Nutmeggery

OMG. OMG. OMG.

I watched both ridiculous ‘megs live and both times I let out an audible ‘oh shhiii’. Count me among those who were leery of letting biter, whiner, and hand-baller Luis Suarez join Barca. But also count me among the number who recognize his immense talent. He isn’t as flashy as Neymar, and isn’t as effective as Messi, but he’s in the conversation about the best 9s in this world. Interestingly, his first goal reminded me of this one from Thierry Henry in 2006. A little more finesse from Suarez, but the same power and speed on display in both.

Barca look all set to take this tie. PSG had both hands and probably a foot or two tied behind their backs for this match, however, so it is difficult to completlely write them off. After all, they seemed to be out of the tie against Chelsea after Zlatan was sent off (in a very harsh call by the ref). Zlatan, Verratti (who played amazingly well in the Chelsea 2nd leg), Thiago Silva were all out for the match or left early (in the case of the latter). Even poor David Luiz, who was humiliated twice by Suarez1 was questionable for the match coming in. Again, in the second leg against Chelsea he was the hero. He can play.
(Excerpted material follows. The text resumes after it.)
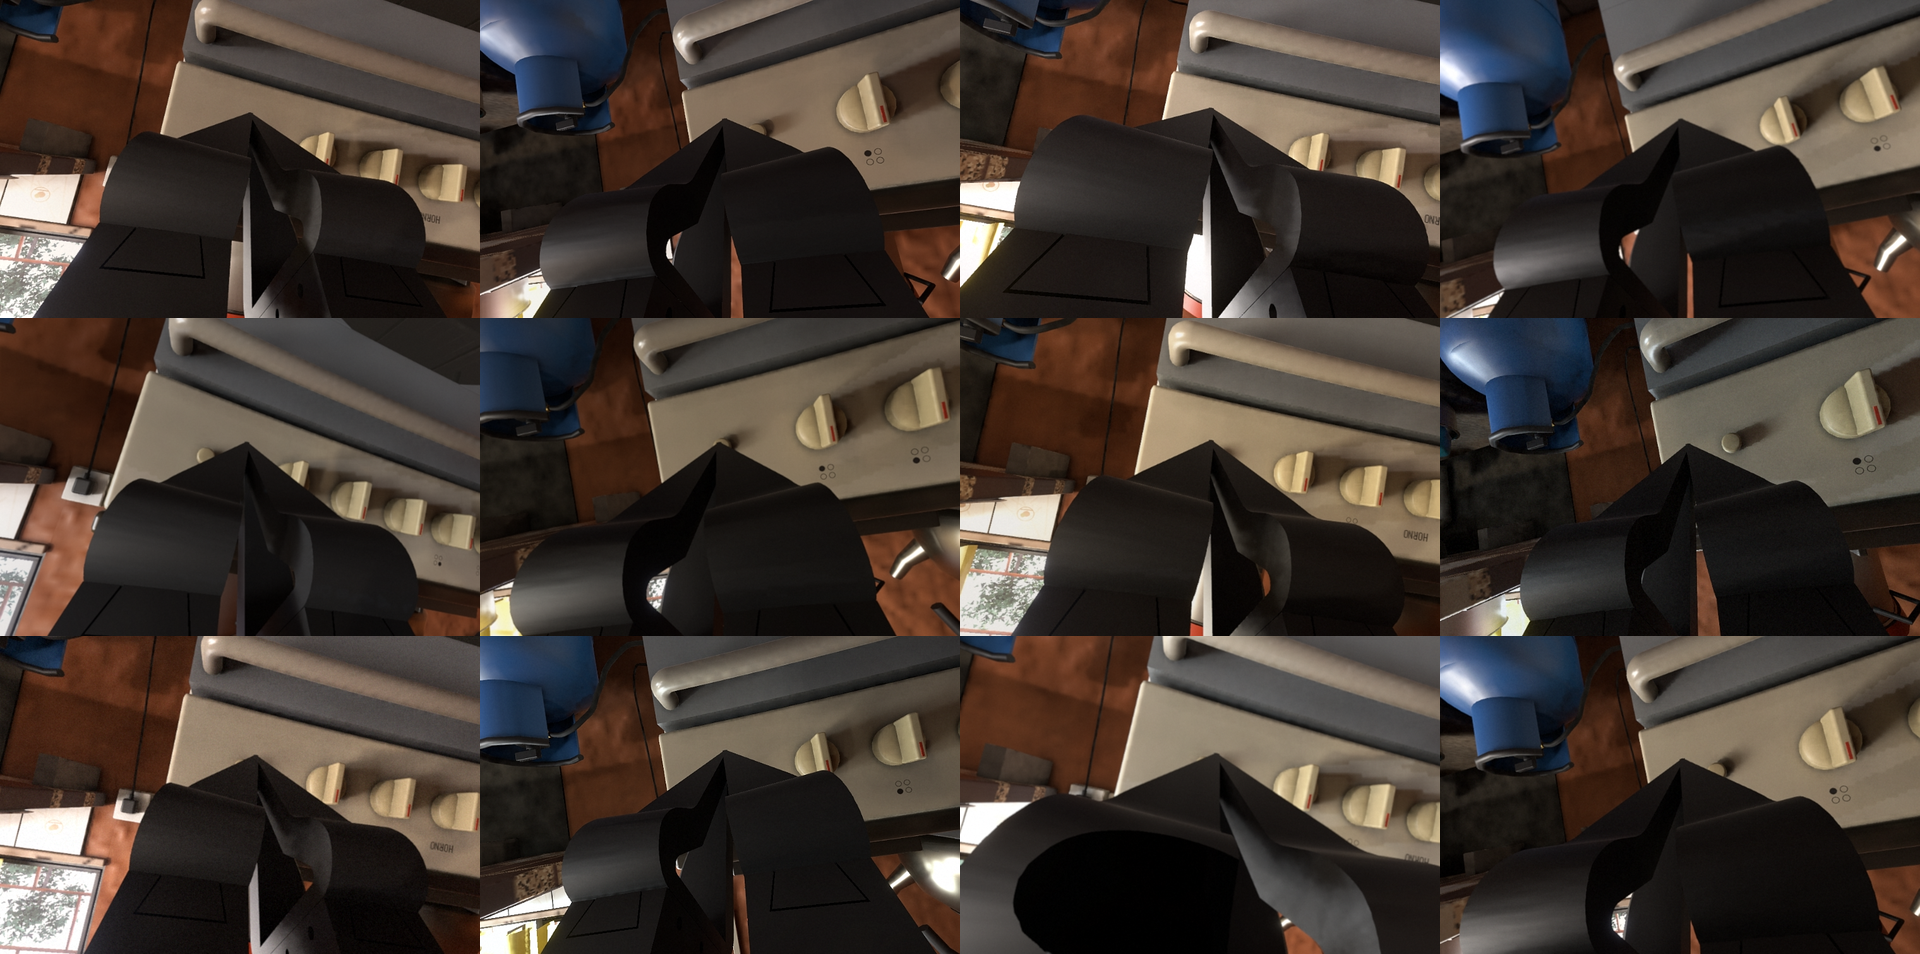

PSG had a Uruguayo of their own in Edinson Cavani. He just didn’t perform. It looks wrapped up, but you never know in this game.

Portoooooo

I said to my friend about Wednesday’s slate of games, “Ugh, forgot Porto and Bayern are the other matchup. Bayern will roll.” He contended that I was underestimating the Porto-guese squad’s ability. He was right. Porto made Xabi Alonso, Dante, and Neuer look bad. Jackson Martinez likely increased his transfer value three-fold. Worse teams have made up larger gaps in the UCL before. Bayern will be much better in Germany.

Madrid Derby and Juve v Monaco

Tuesdays games were not nearly as goal-filled as Wednesday’s. Atletico Madrid held Real to a scoreless draw at the Vicente Calderon. It was yet more evidence that away goals are negative than a net positive for entertaining football. Simione has Real’s number this year. Things are set for Atletico to exact Champions League revenge on Los Blancos after thier title match last year.

Klopp Out

In a purely speculative post that every Bleacher Report clone will parrot, SI.com speculated at every possible destination. I’ve seen some bemoaning his announcement as an indication that the “little guy” can’t win in modern football. And it sure seems that way. It is hard to compete with Bayern after giving them your top player every year (Goetze last year, Lewandowski this year), but former departed top players who left for riches and fame elswhere returned this year and are partly responsible for the poor form of BVB Dortmund: Shinji Kagawa and Nuri Sahin. The former left and returned from Man Utd and the later from Real Madrid.

Field of Shame

The USMNT beat El Tri at the Alamodome on what can only be described as the field only an ankle specialist in debt to his eyeballs could love. It was awful, patchy, dead, and slippery. Mexico’s keeper played the ball on the ground to his teammate and it popped up about 4 feet. That should only happen on recreational fields with rocks and possibly discarded drug paraphanelia, not in an international friendly in Amurca.

Or so I would have you believe.

What can we take away from a friendly from America’s B-team and Mexico’s C-squad? Well that Mexico better step things up if this is the team they plan to send to Copa America in Chile.

Also isn’t it cool and yet weird that it always ends 2-0? WTH.

Juan Agudelo’s deft sky-trap of a 50-yard pass was choice, but his finish was made more spectacular by the Turf Monster rendering his defender ineffetive on the turn.

It was great to see the US squad down in little ol’ San Anto, especially against Mexico. I mean when they call Los Angeles an away game, I thought for sure this was going to be a 60-40 match. From all accounts it was pretty evenly split. Which is cool.